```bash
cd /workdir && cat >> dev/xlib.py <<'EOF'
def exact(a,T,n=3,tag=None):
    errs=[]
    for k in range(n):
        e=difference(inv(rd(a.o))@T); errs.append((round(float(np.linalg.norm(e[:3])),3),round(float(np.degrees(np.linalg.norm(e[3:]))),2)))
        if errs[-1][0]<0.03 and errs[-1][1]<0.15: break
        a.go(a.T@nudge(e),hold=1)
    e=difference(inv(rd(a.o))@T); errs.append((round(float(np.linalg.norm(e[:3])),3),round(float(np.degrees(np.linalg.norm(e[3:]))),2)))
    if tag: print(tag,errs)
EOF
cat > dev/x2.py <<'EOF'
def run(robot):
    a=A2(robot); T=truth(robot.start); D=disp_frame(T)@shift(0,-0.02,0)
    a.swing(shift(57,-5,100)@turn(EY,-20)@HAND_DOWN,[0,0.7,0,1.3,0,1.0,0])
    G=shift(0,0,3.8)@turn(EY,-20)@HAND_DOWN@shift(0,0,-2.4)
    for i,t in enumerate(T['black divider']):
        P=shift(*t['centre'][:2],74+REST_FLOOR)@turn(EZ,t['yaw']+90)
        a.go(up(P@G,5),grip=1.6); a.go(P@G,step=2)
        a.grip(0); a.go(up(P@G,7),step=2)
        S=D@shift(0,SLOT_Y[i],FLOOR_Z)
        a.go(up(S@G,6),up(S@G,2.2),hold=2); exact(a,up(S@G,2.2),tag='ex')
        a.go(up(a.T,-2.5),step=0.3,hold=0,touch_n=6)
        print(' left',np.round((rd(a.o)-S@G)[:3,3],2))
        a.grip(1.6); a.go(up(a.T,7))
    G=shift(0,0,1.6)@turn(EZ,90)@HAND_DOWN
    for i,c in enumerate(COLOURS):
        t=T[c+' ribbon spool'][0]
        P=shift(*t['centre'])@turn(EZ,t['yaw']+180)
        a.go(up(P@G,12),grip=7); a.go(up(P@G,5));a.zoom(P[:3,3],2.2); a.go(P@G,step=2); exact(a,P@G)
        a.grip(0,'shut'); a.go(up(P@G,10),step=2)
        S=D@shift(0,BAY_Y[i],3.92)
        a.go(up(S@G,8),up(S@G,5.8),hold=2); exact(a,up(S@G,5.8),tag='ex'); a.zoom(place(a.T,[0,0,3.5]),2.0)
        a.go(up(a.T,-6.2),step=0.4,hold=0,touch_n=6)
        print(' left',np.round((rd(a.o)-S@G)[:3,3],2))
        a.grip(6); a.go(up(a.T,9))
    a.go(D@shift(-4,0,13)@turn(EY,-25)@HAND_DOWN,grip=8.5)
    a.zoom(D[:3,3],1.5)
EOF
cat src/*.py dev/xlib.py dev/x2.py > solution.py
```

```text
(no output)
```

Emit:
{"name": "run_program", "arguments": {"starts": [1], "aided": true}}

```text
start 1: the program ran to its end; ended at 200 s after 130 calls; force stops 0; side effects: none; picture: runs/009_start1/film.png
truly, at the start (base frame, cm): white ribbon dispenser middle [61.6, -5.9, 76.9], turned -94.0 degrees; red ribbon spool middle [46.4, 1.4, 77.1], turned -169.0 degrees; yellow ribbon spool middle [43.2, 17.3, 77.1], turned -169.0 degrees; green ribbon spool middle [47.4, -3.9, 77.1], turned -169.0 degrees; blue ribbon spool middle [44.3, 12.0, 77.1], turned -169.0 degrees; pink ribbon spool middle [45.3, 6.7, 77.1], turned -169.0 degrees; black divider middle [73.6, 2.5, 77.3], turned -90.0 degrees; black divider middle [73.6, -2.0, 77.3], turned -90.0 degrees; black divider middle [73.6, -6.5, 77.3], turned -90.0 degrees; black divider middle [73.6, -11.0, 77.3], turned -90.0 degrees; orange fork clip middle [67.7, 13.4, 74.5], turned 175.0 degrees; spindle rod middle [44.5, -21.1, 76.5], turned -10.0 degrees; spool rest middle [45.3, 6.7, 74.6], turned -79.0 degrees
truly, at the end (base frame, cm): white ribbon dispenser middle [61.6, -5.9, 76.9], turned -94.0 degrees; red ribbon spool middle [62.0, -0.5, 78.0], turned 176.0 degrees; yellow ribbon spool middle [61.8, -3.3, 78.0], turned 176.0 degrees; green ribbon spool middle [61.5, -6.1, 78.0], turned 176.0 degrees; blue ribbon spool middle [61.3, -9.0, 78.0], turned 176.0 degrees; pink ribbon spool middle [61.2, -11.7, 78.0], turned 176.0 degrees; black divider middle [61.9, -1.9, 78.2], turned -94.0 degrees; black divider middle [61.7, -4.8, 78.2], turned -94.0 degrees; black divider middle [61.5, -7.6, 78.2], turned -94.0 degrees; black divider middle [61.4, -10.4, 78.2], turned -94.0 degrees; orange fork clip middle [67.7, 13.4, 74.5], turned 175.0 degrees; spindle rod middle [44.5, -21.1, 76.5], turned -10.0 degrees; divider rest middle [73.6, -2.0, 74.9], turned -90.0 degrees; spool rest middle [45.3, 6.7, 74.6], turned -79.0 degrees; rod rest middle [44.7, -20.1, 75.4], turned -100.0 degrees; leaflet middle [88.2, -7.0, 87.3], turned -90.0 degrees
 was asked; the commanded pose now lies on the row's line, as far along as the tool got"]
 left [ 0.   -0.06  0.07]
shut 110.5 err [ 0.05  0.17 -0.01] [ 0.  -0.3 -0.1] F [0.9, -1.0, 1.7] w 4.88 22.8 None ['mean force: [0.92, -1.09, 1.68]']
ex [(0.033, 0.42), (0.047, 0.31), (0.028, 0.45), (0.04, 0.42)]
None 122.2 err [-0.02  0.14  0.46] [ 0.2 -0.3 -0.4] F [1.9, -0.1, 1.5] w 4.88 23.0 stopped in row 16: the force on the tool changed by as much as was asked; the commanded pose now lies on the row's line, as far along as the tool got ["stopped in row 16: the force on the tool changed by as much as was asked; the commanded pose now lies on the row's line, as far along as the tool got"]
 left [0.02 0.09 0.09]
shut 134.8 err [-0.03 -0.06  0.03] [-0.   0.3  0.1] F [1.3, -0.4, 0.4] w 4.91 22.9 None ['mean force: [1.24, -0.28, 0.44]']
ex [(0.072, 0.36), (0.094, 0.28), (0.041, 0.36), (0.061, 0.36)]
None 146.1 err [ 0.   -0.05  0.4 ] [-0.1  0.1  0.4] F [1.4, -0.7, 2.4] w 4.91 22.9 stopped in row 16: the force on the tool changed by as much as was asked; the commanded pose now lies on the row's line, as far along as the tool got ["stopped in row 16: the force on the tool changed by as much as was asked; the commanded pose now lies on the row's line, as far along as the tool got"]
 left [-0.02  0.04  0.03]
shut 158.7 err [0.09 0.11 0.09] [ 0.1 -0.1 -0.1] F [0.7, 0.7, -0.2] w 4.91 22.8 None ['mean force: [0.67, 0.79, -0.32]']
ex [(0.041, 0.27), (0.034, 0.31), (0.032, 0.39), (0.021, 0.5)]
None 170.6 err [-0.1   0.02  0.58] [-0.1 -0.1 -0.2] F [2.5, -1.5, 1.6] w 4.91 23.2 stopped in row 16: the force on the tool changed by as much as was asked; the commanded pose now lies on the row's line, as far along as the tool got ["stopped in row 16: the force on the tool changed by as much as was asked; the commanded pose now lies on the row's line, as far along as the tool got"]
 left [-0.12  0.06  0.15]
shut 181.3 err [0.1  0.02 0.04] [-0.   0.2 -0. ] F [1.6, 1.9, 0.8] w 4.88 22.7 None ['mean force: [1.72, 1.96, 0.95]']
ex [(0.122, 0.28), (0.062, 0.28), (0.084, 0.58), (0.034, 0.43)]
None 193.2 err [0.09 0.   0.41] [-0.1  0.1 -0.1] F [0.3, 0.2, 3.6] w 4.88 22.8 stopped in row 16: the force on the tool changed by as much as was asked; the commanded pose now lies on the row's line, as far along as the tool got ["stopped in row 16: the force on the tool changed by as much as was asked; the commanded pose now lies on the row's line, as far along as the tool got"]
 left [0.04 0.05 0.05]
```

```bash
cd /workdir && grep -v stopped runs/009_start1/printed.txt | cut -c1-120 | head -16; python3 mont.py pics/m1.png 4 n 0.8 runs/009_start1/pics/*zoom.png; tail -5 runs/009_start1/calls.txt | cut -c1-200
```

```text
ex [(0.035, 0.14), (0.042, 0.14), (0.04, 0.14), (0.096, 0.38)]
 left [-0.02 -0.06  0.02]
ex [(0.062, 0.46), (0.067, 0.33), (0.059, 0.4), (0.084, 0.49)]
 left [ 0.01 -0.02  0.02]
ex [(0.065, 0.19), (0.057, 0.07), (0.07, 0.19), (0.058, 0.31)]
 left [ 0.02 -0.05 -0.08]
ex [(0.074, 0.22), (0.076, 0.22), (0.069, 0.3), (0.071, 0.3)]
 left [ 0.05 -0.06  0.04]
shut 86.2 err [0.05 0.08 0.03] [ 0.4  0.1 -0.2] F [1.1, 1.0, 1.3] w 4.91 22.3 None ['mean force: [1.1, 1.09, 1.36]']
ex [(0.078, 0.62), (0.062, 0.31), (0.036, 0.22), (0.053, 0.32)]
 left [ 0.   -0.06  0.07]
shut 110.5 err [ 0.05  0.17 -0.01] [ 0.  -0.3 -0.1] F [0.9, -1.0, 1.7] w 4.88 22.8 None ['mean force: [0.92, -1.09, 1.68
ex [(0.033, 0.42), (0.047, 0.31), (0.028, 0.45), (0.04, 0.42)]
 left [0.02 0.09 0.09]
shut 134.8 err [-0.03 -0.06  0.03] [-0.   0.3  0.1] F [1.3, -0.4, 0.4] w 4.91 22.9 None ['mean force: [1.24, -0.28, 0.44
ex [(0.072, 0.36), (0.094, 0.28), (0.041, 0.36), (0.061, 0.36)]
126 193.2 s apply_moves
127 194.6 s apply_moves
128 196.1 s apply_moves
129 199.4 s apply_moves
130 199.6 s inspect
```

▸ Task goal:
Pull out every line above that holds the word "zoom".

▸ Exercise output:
        a.go(up(P@G,12),grip=7); a.go(up(P@G,5));a.zoom(P[:3,3],2.2); a.go(P@G,step=2); exact(a,P@G)
        a.go(up(S@G,8),up(S@G,5.8),hold=2); exact(a,up(S@G,5.8),tag='ex'); a.zoom(place(a.T,[0,0,3.5]),2.0)
    a.zoom(D[:3,3],1.5)
cd /workdir && grep -v stopped runs/009_start1/printed.txt | cut -c1-120 | head -16; python3 mont.py pics/m1.png 4 n 0.8 runs/009_start1/pics/*zoom.png; tail -5 runs/009_start1/calls.txt | cut -c1-200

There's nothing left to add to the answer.